Living well means living a ethical life and doing what one ought to do with what they are given. We have our responsibilities in life, and then there are things we must leave to G-d. The meaning of life is to live and to live well. That is my now my conclusion, G-d cares about our behavior, but we we created simply to be what we are. 
- Some Blogger in 2008

There are ideas and questions that our minds return to time and time again, and our beliefs and answers change over time. The whole enterprise starts feeling a little empty if we aren't evolving and growing. The internet – blogs in particular – give us an opportunity to really see how much we are growing and evolving.

For example, as I have documented over the course of my various blogs, I devoted most of my mental energy to metaethical questions for about three years after I left Christianity.

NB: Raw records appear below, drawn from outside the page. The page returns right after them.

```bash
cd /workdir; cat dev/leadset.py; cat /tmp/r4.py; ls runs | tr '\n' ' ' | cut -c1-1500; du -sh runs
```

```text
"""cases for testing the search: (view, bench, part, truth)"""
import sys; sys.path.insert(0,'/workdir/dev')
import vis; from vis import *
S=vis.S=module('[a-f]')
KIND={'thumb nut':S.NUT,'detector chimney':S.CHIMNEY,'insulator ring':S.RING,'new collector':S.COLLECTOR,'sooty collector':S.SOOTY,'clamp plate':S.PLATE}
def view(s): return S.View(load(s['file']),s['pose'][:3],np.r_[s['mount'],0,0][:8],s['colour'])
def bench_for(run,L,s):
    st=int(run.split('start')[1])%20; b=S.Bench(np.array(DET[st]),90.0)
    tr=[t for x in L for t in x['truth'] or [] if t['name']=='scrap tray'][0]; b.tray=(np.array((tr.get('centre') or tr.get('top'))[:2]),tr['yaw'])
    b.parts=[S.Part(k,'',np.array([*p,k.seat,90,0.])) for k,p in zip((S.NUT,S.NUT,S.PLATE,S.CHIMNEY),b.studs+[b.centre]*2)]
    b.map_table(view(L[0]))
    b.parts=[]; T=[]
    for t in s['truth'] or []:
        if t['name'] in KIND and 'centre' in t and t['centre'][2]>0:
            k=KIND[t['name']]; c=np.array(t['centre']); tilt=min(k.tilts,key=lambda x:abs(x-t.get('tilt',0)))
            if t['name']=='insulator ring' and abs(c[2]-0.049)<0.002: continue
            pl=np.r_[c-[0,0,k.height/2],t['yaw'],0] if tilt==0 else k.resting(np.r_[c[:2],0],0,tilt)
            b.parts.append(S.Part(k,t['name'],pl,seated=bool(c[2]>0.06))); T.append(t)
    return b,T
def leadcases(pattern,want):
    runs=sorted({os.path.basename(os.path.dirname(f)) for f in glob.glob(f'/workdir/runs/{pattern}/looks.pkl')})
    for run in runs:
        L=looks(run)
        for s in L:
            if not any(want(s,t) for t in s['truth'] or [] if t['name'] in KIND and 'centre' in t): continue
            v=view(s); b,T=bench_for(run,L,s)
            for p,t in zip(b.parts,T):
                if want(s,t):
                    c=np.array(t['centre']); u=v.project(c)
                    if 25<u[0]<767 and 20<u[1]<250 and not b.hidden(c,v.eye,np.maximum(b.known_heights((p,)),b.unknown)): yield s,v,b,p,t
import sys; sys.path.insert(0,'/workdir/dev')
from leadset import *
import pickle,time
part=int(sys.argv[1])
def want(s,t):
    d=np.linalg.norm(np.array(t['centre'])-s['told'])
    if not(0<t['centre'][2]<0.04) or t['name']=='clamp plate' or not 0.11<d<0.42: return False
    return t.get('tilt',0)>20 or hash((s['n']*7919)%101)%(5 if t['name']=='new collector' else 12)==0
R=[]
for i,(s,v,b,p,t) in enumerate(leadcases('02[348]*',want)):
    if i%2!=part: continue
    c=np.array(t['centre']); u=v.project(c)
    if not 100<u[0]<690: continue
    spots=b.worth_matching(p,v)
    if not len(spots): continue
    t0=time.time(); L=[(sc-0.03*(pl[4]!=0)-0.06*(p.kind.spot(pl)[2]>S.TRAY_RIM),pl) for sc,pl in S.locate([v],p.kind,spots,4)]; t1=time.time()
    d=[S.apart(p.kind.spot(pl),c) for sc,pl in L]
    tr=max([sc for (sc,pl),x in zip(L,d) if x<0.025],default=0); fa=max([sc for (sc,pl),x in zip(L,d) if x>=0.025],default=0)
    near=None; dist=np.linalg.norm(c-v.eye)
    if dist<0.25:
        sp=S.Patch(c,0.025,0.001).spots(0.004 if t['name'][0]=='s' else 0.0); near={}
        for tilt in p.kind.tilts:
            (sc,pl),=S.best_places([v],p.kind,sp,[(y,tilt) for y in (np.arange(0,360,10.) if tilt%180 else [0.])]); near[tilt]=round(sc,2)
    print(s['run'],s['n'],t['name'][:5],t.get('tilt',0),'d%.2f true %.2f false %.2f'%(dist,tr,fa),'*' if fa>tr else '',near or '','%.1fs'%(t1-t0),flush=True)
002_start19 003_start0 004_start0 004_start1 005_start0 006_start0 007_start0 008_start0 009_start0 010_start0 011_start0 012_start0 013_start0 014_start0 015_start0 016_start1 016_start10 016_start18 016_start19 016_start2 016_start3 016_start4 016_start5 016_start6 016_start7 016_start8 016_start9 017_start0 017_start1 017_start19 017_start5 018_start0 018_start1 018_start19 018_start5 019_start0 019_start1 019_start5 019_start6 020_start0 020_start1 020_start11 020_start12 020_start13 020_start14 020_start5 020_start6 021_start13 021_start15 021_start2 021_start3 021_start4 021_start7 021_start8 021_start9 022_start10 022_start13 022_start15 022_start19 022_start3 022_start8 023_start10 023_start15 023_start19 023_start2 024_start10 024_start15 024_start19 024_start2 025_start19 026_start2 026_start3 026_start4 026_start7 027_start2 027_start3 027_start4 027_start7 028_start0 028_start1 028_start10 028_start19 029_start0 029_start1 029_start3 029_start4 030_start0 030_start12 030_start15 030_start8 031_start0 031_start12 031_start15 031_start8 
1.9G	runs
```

I still devote energy to metaethics frequently. But metaethics are just a part of my larger concern with the meaning of life, with the question of how I ought to live. And to state my position, I would say something like this:

The world is large and out of our individual control. All we can handle is what life presents us in the moment from the points of view we have available to us, because we simply lack the informational resources, time, and energy to look at any matter from all possible angles or to look at all possible matters that may be presented to us. We have to do what makes sense, right now, using our guiding values and principles, and then let the chips fall where they may.

Compare that to the quote at the top. The first quote is explicitly theistic and has faith in an inherent order to the apparent chaos of life, and makes reference to an “ethical life” (whatever that is). But the same basic model underlies both quotes: handle your domain, live your life, do not suppose that you can steer the universe, and don't bother with some hidden endgoal that you need to figure out to pursue.

Now, I fancy that the second quote comes from skepticism of ethical truths, a reluctant acceptance of determinism and fatalism, an appreciation of Nietzsche's Übermensch and Camus's absurdism (or perhaps just the parody of them that I've cobbled together based on what I have read) coupled with a good sense of humor that keeps me from thinking there's actually anything heroic or epic about either concept, a heavily reserved acceptance of some of Marcus Aurelius's ideas about operating according to ones place in the great machine of nature, and the leftover exhaustion from years of trying to figure out an objective meaning of life.

The first quote was written four years ago. By me. I had just barely left Christianity. Still had faith in some kind of objective ethical truths. No Camus. Hardly any Nietzsche. No Aurelius. Resentment toward determinism and fatalism. And as the up-my-own-ass tone of that earlier blog shows, a severely underdeveloped sense of humor. Has growth occurred? Yes. But the central nerve in my thinking is, at least in this area, the same.

Four years, and I'm just repeating myself. These are the kind of things you have to laugh about if you don't want to end up an alcoholic.